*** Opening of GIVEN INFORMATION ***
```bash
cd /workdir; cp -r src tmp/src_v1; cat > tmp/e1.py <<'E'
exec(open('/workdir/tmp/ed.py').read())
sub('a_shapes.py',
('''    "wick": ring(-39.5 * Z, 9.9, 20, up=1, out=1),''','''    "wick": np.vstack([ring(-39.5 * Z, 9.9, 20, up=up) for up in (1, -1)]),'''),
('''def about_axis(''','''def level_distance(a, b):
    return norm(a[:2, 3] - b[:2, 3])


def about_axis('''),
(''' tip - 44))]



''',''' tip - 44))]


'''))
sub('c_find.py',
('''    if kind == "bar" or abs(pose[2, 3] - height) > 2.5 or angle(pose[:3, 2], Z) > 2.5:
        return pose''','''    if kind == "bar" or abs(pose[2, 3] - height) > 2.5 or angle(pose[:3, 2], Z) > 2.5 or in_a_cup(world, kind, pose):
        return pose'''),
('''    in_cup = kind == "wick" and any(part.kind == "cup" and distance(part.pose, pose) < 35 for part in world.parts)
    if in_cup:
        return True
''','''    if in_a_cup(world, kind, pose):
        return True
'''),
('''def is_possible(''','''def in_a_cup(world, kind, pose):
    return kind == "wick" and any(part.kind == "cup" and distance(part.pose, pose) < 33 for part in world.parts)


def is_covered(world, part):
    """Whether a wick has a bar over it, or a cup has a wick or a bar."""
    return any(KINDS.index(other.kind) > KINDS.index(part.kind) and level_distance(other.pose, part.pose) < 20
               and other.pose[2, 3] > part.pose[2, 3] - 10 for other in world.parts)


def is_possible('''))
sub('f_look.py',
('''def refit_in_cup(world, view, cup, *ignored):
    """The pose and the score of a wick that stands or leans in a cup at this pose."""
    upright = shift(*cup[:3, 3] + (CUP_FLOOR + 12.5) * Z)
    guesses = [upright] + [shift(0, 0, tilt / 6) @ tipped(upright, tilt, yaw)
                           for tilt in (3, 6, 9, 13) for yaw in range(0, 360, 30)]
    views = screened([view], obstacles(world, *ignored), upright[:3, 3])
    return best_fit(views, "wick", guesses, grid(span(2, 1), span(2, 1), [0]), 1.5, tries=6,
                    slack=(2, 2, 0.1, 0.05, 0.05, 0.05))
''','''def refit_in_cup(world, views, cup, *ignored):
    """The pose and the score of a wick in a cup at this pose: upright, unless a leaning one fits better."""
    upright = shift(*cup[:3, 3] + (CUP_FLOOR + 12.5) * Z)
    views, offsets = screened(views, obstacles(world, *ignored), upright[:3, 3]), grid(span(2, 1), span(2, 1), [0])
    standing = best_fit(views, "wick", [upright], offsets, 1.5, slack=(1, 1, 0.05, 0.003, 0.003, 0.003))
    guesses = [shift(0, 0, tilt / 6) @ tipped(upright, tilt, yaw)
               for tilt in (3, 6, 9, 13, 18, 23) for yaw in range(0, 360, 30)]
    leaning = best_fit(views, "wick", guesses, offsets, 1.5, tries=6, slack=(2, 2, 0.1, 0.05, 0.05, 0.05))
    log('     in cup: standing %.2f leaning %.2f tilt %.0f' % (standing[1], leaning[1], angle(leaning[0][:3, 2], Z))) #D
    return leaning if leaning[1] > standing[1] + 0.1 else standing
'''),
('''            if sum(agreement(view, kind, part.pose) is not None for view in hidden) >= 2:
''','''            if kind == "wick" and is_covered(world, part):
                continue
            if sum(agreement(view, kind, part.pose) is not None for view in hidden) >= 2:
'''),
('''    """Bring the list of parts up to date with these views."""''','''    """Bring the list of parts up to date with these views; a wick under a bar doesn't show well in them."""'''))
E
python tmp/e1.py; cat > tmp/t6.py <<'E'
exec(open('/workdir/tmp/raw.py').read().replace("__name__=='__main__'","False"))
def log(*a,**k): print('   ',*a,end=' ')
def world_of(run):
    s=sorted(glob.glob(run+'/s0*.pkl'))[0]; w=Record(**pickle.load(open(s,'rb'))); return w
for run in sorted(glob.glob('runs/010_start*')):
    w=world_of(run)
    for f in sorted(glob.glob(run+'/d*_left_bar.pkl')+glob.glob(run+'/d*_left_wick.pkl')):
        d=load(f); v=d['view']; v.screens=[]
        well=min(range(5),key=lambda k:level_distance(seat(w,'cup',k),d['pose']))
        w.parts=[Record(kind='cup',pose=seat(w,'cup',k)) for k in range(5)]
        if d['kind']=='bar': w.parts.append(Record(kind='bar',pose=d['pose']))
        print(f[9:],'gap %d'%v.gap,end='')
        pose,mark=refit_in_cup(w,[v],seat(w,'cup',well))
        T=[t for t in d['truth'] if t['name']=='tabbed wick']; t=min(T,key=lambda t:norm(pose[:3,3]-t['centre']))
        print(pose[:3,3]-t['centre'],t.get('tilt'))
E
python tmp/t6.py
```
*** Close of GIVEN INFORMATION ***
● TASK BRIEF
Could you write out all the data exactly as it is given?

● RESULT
```bash
cd /workdir; cp -r src tmp/src_v1; cat > tmp/e1.py <<'E'
exec(open('/workdir/tmp/ed.py').read())
sub('a_shapes.py',
('''    "wick": ring(-39.5 * Z, 9.9, 20, up=1, out=1),''','''    "wick": np.vstack([ring(-39.5 * Z, 9.9, 20, up=up) for up in (1, -1)]),'''),
('''def about_axis(''','''def level_distance(a, b):
    return norm(a[:2, 3] - b[:2, 3])


def about_axis('''),
(''' tip - 44))]



''',''' tip - 44))]


'''))
sub('c_find.py',
('''    if kind == "bar" or abs(pose[2, 3] - height) > 2.5 or angle(pose[:3, 2], Z) > 2.5:
        return pose''','''    if kind == "bar" or abs(pose[2, 3] - height) > 2.5 or angle(pose[:3, 2], Z) > 2.5 or in_a_cup(world, kind, pose):
        return pose'''),
('''    in_cup = kind == "wick" and any(part.kind == "cup" and distance(part.pose, pose) < 35 for part in world.parts)
    if in_cup:
        return True
''','''    if in_a_cup(world, kind, pose):
        return True
'''),
('''def is_possible(''','''def in_a_cup(world, kind, pose):
    return kind == "wick" and any(part.kind == "cup" and distance(part.pose, pose) < 33 for part in world.parts)


def is_covered(world, part):
    """Whether a wick has a bar over it, or a cup has a wick or a bar."""
    return any(KINDS.index(other.kind) > KINDS.index(part.kind) and level_distance(other.pose, part.pose) < 20
               and other.pose[2, 3] > part.pose[2, 3] - 10 for other in world.parts)


def is_possible('''))
sub('f_look.py',
('''def refit_in_cup(world, view, cup, *ignored):
    """The pose and the score of a wick that stands or leans in a cup at this pose."""
    upright = shift(*cup[:3, 3] + (CUP_FLOOR + 12.5) * Z)
    guesses = [upright] + [shift(0, 0, tilt / 6) @ tipped(upright, tilt, yaw)
                           for tilt in (3, 6, 9, 13) for yaw in range(0, 360, 30)]
    views = screened([view], obstacles(world, *ignored), upright[:3, 3])
    return best_fit(views, "wick", guesses, grid(span(2, 1), span(2, 1), [0]), 1.5, tries=6,
                    slack=(2, 2, 0.1, 0.05, 0.05, 0.05))
''','''def refit_in_cup(world, views, cup, *ignored):
    """The pose and the score of a wick in a cup at this pose: upright, unless a leaning one fits better."""
    upright = shift(*cup[:3, 3] + (CUP_FLOOR + 12.5) * Z)
    views, offsets = screened(views, obstacles(world, *ignored), upright[:3, 3]), grid(span(2, 1), span(2, 1), [0])
    standing = best_fit(views, "wick", [upright], offsets, 1.5, slack=(1, 1, 0.05, 0.003, 0.003, 0.003))
    guesses = [shift(0, 0, tilt / 6) @ tipped(upright, tilt, yaw)
               for tilt in (3, 6, 9, 13, 18, 23) for yaw in range(0, 360, 30)]
    leaning = best_fit(views, "wick", guesses, offsets, 1.5, tries=6, slack=(2, 2, 0.1, 0.05, 0.05, 0.05))
    log('     in cup: standing %.2f leaning %.2f tilt %.0f' % (standing[1], leaning[1], angle(leaning[0][:3, 2], Z))) #D
    return leaning if leaning[1] > standing[1] + 0.1 else standing
'''),
('''            if sum(agreement(view, kind, part.pose) is not None for view in hidden) >= 2:
''','''            if kind == "wick" and is_covered(world, part):
                continue
            if sum(agreement(view, kind, part.pose) is not None for view in hidden) >= 2:
'''),
('''    """Bring the list of parts up to date with these views."""''','''    """Bring the list of parts up to date with these views; a wick under a bar doesn't show well in them."""'''))
E
python tmp/e1.py; cat > tmp/t6.py <<'E'
exec(open('/workdir/tmp/raw.py').read().replace("__name__=='__main__'","False"))
def log(*a,**k): print('   ',*a,end=' ')
def world_of(run):
    s=sorted(glob.glob(run+'/s0*.pkl'))[0]; w=Record(**pickle.load(open(s,'rb'))); return w
for run in sorted(glob.glob('runs/010_start*')):
    w=world_of(run)
    for f in sorted(glob.glob(run+'/d*_left_bar.pkl')+glob.glob(run+'/d*_left_wick.pkl')):
        d=load(f); v=d['view']; v.screens=[]
        well=min(range(5),key=lambda k:level_distance(seat(w,'cup',k),d['pose']))
        w.parts=[Record(kind='cup',pose=seat(w,'cup',k)) for k in range(5)]
        if d['kind']=='bar': w.parts.append(Record(kind='bar',pose=d['pose']))
        print(f[9:],'gap %d'%v.gap,end='')
        pose,mark=refit_in_cup(w,[v],seat(w,'cup',well))
        T=[t for t in d['truth'] if t['name']=='tabbed wick']; t=min(T,key=lambda t:norm(pose[:3,3]-t['centre']))
        print(pose[:3,3]-t['centre'],t.get('tilt'))
E
python tmp/t6.py
```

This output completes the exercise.